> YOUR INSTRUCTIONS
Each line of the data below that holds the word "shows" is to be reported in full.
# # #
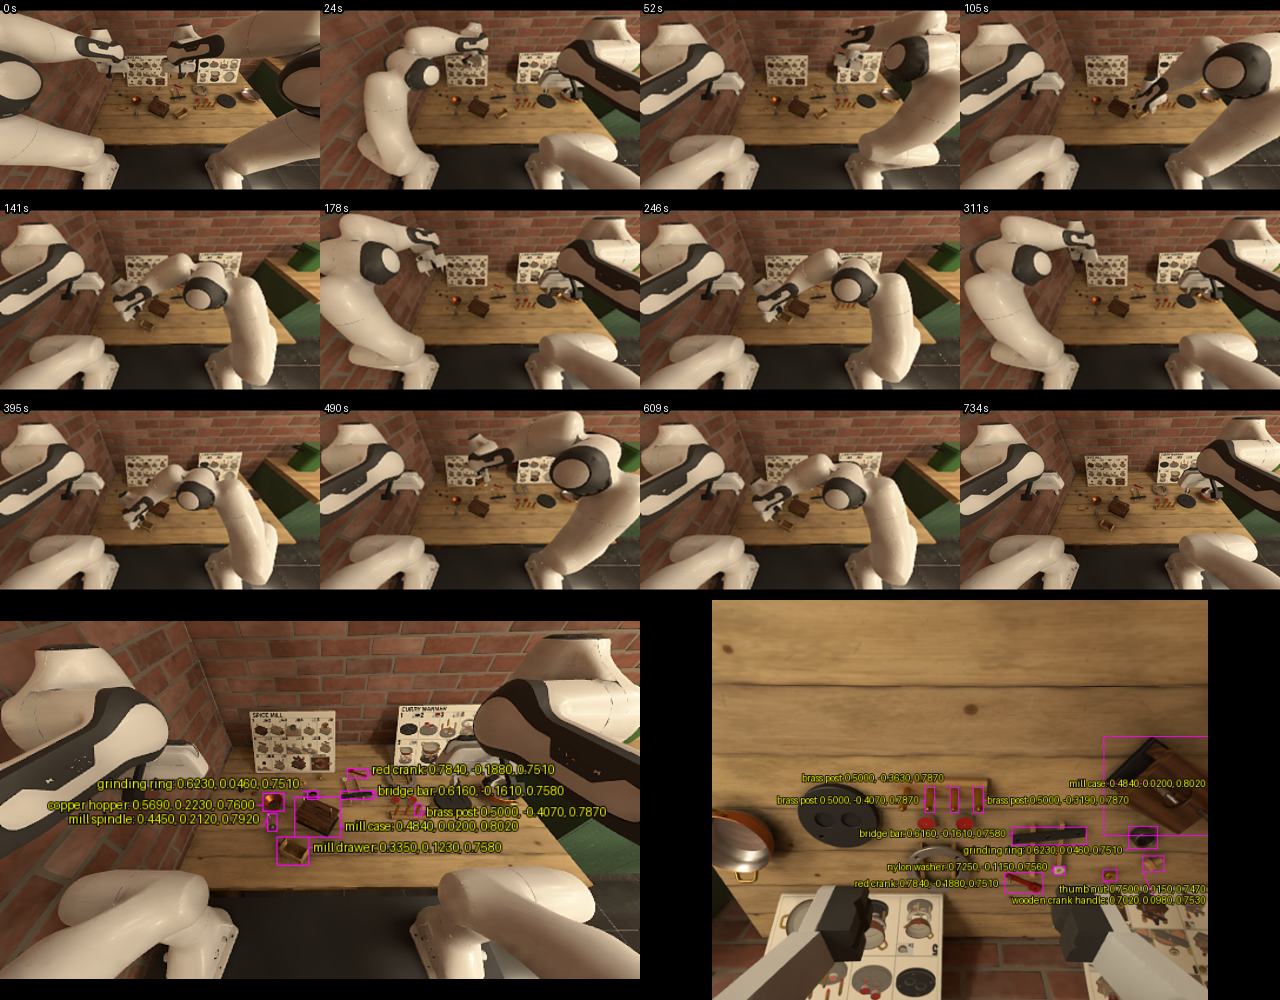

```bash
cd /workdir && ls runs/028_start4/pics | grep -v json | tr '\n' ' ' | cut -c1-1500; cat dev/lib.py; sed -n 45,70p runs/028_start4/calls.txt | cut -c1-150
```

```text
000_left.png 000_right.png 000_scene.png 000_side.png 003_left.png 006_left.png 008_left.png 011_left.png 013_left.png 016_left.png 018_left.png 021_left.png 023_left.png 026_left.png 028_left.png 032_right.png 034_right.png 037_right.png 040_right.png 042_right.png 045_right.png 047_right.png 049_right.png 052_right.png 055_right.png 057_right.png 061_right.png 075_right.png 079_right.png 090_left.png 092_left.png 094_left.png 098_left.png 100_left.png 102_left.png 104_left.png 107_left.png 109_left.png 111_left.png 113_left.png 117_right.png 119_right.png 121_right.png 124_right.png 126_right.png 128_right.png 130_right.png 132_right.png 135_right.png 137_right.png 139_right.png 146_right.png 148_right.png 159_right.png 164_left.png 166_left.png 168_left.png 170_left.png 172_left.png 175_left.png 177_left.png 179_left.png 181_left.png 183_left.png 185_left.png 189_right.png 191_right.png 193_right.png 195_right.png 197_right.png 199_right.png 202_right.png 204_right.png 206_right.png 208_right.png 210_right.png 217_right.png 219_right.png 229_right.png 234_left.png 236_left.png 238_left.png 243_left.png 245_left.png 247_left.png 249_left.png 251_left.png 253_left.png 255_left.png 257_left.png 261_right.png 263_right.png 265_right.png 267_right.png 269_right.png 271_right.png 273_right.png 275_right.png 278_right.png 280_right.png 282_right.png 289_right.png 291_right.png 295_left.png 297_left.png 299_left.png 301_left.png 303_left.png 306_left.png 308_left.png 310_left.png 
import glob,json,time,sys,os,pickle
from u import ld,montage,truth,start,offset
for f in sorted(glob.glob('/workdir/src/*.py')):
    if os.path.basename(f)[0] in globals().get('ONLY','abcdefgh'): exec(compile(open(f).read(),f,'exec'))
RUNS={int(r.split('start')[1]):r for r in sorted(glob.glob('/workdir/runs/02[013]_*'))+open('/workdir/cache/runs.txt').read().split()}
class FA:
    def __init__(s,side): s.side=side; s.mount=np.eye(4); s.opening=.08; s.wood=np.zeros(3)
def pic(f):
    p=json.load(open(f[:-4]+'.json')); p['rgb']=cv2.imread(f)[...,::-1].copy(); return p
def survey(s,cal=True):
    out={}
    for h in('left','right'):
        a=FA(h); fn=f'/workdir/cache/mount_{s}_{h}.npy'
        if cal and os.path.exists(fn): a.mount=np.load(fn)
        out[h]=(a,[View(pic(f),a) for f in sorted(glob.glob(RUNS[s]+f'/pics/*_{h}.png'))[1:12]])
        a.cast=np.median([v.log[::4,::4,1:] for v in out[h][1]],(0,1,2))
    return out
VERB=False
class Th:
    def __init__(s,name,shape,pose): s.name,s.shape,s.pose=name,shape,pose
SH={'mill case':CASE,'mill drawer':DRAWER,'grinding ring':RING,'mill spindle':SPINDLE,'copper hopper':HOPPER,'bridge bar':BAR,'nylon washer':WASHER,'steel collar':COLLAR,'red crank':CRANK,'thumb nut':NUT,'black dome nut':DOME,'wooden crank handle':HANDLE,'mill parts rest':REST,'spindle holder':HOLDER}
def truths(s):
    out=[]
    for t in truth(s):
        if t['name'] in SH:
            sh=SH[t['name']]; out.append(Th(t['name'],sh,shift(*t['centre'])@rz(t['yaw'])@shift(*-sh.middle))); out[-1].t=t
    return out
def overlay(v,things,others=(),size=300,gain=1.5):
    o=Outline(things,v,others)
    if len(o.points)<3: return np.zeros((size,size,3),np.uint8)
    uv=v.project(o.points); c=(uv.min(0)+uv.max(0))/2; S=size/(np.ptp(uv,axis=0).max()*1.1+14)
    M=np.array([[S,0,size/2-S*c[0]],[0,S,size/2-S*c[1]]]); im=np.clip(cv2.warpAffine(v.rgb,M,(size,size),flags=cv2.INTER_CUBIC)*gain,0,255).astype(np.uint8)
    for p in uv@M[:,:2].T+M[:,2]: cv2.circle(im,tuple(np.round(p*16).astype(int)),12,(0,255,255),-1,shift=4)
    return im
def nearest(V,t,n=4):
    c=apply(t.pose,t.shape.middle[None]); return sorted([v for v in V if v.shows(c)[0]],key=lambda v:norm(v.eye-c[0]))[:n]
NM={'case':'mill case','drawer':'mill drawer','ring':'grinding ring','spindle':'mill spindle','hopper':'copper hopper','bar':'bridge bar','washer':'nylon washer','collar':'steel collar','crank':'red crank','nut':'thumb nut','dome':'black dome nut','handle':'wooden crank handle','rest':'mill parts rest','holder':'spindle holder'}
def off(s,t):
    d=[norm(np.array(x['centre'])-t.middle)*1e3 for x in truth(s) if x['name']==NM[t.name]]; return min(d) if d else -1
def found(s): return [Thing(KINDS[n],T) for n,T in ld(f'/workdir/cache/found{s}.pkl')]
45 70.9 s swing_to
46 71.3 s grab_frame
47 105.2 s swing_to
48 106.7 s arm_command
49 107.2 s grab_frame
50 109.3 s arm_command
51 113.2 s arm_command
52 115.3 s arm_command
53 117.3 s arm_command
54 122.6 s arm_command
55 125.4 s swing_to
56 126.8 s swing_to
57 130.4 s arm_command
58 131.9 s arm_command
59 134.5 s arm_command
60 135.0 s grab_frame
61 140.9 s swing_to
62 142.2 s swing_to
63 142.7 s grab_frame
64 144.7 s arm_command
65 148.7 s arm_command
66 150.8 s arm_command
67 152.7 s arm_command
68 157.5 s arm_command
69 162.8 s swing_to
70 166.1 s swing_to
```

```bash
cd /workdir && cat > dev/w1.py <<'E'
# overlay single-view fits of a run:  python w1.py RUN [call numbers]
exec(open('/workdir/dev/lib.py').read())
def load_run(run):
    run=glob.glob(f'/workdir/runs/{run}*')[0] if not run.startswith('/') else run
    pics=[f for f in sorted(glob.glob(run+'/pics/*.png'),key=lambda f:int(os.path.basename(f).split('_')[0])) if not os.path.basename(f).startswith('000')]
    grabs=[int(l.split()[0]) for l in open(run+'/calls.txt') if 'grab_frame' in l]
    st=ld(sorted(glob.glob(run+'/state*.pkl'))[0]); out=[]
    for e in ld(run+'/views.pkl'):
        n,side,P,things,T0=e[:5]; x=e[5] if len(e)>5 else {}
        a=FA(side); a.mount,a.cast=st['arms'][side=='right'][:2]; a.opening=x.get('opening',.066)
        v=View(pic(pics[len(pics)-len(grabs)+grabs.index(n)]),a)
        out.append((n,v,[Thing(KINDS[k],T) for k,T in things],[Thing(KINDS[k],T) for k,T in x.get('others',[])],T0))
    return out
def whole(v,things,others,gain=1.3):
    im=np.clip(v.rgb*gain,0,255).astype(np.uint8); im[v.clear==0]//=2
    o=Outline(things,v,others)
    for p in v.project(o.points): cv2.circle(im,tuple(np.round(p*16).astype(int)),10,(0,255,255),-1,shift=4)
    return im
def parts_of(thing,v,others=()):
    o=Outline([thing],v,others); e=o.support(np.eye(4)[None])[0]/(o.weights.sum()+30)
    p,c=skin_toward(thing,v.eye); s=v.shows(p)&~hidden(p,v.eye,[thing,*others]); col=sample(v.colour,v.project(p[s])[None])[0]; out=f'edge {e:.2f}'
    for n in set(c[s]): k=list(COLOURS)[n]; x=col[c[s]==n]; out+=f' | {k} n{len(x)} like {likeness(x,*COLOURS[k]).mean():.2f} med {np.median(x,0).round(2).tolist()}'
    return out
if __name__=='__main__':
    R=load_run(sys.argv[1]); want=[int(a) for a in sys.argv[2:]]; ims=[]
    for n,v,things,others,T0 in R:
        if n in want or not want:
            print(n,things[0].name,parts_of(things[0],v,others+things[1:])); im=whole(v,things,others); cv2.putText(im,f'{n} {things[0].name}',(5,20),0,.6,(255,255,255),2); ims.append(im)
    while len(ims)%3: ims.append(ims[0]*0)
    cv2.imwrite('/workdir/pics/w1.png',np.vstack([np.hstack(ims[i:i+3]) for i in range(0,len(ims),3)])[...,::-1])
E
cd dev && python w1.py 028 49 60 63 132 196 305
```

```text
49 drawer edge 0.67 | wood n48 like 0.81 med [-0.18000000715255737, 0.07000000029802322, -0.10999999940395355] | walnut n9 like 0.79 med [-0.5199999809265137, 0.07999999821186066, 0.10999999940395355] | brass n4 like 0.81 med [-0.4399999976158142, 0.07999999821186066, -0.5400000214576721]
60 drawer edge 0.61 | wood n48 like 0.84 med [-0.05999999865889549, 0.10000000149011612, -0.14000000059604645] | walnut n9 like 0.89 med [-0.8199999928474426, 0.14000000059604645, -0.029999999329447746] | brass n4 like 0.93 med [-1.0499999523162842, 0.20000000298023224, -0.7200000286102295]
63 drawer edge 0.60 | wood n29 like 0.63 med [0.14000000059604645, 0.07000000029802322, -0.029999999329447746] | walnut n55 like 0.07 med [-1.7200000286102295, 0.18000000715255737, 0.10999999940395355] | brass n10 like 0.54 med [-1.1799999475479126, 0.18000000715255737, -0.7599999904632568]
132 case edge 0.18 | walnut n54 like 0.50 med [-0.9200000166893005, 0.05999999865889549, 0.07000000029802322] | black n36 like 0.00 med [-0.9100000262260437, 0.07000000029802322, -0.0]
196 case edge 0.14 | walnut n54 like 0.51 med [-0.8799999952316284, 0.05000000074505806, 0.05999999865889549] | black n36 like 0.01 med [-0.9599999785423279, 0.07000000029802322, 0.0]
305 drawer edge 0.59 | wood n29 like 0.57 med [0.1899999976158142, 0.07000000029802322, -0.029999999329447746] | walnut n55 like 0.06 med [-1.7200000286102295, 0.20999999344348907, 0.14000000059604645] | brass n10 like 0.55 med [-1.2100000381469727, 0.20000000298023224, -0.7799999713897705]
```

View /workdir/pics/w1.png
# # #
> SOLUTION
    c=apply(t.pose,t.shape.middle[None]); return sorted([v for v in V if v.shows(c)[0]],key=lambda v:norm(v.eye-c[0]))[:n]
    p,c=skin_toward(thing,v.eye); s=v.shows(p)&~hidden(p,v.eye,[thing,*others]); col=sample(v.colour,v.project(p[s])[None])[0]; out=f'edge {e:.2f}'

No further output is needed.